The Chicago Tribune filed a lawsuit against AI search engine Perplexity on Thursday, alleging copyright infringement. The lawsuit, seen by TechCrunch, was filed in federal court in New York.
According to the complaint, the Tribune alleges that lawyers contacted Perplexity in mid-October to ask whether the AI search engine was using the company’s content. Perplexity’s lawyers responded that it did not train the model on the Tribune article, but “it may receive a non-verbatim summary of the facts,” the lawsuit alleges.
But Tribune’s lawyers argue that Perplexity is distributing Tribune’s content verbatim.

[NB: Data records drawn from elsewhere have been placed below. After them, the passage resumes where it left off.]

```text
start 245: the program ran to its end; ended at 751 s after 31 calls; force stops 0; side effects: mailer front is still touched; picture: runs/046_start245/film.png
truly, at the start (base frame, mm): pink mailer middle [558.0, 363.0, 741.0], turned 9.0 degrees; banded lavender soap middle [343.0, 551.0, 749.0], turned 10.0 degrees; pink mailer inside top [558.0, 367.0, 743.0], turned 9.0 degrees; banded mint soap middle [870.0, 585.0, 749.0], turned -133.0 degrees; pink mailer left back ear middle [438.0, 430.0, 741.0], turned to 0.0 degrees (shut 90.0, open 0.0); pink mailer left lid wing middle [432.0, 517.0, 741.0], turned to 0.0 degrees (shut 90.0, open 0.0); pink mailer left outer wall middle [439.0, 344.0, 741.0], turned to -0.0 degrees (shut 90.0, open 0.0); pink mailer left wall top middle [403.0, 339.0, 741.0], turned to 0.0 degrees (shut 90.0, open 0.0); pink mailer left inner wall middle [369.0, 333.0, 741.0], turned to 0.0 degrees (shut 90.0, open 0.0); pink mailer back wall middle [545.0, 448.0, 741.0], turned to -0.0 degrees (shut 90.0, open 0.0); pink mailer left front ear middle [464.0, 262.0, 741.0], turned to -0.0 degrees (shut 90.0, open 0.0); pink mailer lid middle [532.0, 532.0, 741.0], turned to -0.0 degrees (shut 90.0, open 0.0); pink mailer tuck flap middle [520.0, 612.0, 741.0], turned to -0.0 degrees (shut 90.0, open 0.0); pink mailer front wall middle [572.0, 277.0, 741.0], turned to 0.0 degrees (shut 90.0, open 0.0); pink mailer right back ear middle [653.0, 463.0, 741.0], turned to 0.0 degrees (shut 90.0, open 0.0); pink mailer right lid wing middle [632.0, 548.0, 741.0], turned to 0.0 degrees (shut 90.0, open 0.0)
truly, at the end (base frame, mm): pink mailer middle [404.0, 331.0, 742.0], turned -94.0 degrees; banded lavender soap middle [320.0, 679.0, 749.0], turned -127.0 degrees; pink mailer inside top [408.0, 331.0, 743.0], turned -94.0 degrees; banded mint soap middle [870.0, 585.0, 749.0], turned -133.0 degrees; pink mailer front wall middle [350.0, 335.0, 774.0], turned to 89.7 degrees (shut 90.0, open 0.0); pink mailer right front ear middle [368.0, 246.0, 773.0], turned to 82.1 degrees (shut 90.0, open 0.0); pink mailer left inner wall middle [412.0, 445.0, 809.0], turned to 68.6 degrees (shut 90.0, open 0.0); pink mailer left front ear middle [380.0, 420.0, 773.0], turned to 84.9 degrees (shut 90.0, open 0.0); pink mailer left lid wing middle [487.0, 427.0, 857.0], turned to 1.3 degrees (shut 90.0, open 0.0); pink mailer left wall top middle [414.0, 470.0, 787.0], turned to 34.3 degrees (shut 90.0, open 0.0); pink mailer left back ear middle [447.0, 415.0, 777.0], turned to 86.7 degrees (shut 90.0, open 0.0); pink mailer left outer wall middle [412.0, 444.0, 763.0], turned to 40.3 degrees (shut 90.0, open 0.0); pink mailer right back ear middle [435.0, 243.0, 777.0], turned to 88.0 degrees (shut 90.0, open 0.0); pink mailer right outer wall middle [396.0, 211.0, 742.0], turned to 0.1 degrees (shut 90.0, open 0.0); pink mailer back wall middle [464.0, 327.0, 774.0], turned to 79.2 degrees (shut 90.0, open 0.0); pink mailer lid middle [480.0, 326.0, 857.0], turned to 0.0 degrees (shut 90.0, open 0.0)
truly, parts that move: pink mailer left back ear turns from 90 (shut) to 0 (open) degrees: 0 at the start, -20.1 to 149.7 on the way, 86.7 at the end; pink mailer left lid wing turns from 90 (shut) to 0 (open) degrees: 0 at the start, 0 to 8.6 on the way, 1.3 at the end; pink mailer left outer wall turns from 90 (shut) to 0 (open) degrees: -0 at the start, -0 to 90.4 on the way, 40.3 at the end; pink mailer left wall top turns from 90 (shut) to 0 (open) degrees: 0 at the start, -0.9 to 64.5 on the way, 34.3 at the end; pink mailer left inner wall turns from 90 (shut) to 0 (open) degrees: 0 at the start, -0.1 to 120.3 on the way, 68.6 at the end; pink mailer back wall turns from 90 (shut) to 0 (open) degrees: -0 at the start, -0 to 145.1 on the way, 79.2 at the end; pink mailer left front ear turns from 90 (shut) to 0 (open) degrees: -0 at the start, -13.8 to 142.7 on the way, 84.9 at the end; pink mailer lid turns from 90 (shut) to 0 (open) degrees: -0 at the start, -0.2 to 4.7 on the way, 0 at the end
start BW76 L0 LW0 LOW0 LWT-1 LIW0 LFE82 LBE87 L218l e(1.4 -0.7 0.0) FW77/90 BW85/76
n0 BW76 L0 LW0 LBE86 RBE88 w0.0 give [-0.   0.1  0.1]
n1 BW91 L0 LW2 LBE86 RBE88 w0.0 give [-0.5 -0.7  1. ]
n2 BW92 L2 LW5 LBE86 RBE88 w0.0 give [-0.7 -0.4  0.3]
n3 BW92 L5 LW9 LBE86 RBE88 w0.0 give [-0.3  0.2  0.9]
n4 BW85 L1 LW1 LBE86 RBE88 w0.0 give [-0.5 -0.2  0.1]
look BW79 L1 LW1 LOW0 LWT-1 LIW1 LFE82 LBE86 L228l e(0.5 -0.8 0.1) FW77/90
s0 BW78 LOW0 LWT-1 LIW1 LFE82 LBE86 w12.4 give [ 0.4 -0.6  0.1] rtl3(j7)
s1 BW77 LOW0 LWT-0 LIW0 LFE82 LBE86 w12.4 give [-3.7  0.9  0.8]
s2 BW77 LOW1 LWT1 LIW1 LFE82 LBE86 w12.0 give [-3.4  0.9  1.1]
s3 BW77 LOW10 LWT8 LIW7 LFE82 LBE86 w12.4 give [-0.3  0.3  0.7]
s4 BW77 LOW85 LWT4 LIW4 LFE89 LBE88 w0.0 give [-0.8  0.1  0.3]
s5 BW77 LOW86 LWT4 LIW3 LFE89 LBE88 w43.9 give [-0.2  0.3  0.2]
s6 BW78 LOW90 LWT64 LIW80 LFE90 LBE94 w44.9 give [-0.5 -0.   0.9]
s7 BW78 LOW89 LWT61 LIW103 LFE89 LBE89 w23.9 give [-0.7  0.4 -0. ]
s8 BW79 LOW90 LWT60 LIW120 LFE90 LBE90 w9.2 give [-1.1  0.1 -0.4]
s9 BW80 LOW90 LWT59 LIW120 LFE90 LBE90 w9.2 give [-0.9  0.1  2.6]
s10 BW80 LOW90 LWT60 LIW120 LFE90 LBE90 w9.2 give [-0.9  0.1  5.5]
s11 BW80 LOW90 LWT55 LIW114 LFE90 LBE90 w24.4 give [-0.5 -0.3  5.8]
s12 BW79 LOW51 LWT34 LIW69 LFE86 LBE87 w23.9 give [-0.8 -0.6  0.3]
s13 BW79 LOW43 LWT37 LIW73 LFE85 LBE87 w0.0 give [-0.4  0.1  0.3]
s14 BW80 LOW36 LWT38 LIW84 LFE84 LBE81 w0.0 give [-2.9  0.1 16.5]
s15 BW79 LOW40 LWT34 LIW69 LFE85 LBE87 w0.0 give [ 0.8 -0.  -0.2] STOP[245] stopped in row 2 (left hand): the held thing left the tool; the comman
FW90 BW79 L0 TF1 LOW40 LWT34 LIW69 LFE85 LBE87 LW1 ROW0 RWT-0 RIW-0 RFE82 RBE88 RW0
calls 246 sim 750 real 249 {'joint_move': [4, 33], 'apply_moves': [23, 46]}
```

Interestingly, the newspaper’s lawyers also named Perplexity’s Retrieval Augmented Generation (RAG) as the culprit. RAG is a method used to limit illusions by forcing the model to only use accurate or verified data sources. The Tribune alleges that Perplexity scrapes and uses the paper’s content in its RAG system without permission. It further claims that Perplexity’s Comet browser circumvents the paper’s paywall and delivers detailed summaries of these articles.
The Tribune was one of 17 news publications from MediaNews Group and Tribune Publishing that sued OpenAI and Microsoft over model training materials in April. That lawsuit is ongoing. Another nine of those publishers also sued the model maker and its cloud provider in November.
Creators have filed a number of lawsuits against model makers over the use of their work to train models, but it remains to be seen whether the courts will also consider RAG’s liability.
Perplexity did not immediately respond to a Chicago Tribune article about its lawsuit or TechCrunch’s request for comment. Perplexity also faces other similar lawsuits. Reddit filed one in October. Dow Jones is also suing. Last month, Amazon sent a cease-and-desist letter and threatened to sue over AI browser shopping, although it did not file a lawsuit.